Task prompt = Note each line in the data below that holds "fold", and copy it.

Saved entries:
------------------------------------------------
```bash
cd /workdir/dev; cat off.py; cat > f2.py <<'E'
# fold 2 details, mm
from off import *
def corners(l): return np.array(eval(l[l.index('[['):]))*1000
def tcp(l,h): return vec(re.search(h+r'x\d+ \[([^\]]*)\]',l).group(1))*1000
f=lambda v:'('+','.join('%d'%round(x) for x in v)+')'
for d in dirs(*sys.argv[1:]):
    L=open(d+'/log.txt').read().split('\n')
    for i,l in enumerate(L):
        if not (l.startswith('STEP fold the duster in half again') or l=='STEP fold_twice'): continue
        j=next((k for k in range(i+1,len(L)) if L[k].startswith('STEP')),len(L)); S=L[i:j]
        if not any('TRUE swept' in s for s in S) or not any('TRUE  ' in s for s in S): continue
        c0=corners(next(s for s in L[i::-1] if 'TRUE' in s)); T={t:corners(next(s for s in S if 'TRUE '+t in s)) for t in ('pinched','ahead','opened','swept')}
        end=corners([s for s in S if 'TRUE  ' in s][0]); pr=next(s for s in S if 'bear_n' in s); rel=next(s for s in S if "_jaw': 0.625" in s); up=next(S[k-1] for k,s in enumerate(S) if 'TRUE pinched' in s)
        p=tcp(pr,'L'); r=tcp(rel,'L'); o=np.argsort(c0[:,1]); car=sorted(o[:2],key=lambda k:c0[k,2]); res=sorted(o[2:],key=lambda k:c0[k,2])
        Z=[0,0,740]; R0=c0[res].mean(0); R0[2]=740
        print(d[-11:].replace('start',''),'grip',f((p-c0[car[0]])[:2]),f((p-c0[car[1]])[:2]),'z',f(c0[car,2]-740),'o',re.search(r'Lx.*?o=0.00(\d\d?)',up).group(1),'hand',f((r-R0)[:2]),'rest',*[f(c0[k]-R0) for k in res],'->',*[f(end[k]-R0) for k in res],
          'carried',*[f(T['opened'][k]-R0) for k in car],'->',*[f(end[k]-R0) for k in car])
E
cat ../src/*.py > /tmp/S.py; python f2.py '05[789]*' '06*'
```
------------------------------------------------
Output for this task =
# fold 2 details, mm
        if not (l.startswith('STEP fold the duster in half again') or l=='STEP fold_twice'): continue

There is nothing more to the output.